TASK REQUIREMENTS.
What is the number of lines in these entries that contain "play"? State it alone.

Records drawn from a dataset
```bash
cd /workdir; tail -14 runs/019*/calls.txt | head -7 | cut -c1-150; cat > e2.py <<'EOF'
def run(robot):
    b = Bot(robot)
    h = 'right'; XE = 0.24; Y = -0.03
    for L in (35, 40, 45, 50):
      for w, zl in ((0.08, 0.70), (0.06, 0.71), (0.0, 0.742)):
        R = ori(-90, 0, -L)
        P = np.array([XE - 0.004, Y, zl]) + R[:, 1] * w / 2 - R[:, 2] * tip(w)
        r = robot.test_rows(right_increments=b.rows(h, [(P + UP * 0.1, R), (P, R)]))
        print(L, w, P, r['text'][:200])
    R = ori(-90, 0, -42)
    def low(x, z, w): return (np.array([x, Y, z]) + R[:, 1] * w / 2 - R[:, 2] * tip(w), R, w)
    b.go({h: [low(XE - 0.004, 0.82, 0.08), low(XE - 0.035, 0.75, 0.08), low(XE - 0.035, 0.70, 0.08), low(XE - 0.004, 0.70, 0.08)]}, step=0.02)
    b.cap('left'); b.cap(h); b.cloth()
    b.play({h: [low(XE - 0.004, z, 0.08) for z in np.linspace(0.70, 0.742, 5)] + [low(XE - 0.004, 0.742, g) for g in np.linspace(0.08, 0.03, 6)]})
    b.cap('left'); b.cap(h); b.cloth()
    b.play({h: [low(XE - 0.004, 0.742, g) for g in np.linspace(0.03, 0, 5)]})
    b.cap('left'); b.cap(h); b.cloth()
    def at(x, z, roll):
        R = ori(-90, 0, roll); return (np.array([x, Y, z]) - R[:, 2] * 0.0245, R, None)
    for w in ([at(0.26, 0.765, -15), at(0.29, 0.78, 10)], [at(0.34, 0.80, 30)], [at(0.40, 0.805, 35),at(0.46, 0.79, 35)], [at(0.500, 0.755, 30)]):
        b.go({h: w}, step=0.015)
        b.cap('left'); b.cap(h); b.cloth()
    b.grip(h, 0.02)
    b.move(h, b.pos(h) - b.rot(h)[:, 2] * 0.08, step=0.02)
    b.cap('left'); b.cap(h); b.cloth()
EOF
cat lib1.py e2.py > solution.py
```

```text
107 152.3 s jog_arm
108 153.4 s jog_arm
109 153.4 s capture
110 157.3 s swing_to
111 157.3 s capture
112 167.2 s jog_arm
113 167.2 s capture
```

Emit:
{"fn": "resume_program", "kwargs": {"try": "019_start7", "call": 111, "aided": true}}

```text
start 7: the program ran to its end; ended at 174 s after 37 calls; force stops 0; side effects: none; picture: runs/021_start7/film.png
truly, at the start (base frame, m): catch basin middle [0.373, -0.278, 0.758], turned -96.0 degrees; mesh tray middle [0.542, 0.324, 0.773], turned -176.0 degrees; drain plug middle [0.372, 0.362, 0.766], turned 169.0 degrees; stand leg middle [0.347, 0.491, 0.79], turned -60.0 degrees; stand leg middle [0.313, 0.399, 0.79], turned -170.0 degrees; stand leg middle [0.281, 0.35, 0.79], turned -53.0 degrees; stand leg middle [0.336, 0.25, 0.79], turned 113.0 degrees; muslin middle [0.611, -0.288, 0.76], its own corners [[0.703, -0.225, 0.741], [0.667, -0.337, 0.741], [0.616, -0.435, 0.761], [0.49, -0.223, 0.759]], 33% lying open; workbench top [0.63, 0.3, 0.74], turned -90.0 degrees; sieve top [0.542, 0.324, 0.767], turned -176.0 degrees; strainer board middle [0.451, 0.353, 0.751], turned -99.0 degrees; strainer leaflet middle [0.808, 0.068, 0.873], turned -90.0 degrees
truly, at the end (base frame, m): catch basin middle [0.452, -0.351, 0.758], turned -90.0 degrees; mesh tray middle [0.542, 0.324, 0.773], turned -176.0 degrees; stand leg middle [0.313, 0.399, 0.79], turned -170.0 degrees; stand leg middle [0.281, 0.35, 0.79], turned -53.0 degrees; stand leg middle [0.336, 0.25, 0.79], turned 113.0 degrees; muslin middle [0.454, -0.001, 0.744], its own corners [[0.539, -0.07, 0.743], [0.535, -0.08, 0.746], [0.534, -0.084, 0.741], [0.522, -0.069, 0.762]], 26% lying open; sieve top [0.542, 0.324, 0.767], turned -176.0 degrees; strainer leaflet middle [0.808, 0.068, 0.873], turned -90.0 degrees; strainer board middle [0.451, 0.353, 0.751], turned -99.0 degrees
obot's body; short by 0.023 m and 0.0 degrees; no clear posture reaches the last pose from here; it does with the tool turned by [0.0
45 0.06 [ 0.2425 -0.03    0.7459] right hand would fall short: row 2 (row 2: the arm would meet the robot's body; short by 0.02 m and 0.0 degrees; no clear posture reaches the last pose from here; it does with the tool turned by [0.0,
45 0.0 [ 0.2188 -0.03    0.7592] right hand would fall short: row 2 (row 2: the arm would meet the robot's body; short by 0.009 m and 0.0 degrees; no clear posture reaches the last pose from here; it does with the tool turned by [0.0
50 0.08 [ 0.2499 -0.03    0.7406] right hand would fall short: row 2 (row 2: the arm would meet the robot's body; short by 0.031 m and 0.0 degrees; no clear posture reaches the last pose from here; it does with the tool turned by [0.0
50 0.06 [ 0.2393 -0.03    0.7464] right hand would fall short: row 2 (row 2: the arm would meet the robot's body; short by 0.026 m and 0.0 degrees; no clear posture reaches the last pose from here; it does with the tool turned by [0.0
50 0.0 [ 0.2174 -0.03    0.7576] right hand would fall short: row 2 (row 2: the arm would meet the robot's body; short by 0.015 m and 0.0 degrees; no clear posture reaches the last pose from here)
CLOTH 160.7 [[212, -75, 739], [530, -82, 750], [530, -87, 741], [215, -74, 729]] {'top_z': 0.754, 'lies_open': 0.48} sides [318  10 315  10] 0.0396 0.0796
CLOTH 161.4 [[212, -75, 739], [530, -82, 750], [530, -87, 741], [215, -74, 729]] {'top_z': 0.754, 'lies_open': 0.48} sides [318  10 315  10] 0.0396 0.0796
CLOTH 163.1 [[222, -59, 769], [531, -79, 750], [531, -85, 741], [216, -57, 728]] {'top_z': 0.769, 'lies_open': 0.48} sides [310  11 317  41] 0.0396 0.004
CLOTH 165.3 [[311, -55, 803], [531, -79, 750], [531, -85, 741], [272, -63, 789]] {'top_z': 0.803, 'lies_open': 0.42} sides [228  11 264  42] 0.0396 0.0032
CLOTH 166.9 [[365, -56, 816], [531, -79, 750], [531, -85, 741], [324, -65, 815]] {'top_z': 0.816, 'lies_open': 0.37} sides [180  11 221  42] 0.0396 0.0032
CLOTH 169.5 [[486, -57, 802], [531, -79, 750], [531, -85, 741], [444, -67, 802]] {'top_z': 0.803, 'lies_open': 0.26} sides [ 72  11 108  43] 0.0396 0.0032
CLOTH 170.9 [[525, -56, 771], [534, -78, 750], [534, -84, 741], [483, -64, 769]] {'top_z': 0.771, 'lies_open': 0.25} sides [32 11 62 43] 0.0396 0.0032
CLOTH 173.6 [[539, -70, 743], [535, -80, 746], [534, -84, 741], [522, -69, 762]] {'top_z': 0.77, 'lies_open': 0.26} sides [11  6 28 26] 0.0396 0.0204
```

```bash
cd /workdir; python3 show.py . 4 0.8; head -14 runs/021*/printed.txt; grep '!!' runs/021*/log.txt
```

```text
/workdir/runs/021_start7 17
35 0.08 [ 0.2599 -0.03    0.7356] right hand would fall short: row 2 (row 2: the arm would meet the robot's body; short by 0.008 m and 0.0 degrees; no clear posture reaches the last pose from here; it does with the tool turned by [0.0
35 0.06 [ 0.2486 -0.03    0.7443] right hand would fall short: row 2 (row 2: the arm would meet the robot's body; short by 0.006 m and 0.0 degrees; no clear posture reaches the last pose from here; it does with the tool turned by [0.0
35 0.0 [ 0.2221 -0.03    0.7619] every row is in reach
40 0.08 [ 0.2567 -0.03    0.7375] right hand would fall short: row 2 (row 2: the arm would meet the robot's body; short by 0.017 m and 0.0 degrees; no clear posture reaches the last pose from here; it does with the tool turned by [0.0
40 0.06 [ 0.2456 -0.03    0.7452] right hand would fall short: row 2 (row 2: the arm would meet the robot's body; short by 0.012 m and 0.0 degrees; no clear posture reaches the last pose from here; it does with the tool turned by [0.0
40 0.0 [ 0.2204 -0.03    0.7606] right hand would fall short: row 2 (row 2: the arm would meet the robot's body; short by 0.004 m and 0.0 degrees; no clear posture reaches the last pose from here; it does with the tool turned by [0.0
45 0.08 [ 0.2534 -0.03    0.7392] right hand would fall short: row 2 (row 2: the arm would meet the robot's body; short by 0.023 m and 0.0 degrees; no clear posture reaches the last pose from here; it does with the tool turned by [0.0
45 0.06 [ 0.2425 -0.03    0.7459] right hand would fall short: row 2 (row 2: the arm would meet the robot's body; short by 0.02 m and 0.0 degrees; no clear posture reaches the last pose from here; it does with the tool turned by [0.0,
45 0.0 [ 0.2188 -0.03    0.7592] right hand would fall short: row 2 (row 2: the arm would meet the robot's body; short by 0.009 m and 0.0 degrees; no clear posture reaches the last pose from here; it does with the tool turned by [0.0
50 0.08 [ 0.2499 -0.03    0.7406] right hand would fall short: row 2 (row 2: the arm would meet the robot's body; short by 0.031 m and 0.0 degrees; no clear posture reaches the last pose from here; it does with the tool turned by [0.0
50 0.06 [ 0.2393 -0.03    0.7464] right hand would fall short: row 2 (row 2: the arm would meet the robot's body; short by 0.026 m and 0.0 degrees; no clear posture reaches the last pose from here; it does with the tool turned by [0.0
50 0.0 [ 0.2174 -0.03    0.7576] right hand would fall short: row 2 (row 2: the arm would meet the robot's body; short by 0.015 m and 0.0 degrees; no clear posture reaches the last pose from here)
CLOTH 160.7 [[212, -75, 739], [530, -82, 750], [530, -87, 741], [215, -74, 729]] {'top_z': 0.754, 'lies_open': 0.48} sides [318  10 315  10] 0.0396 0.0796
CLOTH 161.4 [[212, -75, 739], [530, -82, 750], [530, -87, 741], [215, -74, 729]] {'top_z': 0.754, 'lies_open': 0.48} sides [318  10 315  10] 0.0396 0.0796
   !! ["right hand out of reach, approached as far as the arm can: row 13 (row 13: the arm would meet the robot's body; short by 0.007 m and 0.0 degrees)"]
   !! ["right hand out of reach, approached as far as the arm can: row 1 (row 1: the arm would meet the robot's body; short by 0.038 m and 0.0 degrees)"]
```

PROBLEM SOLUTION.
2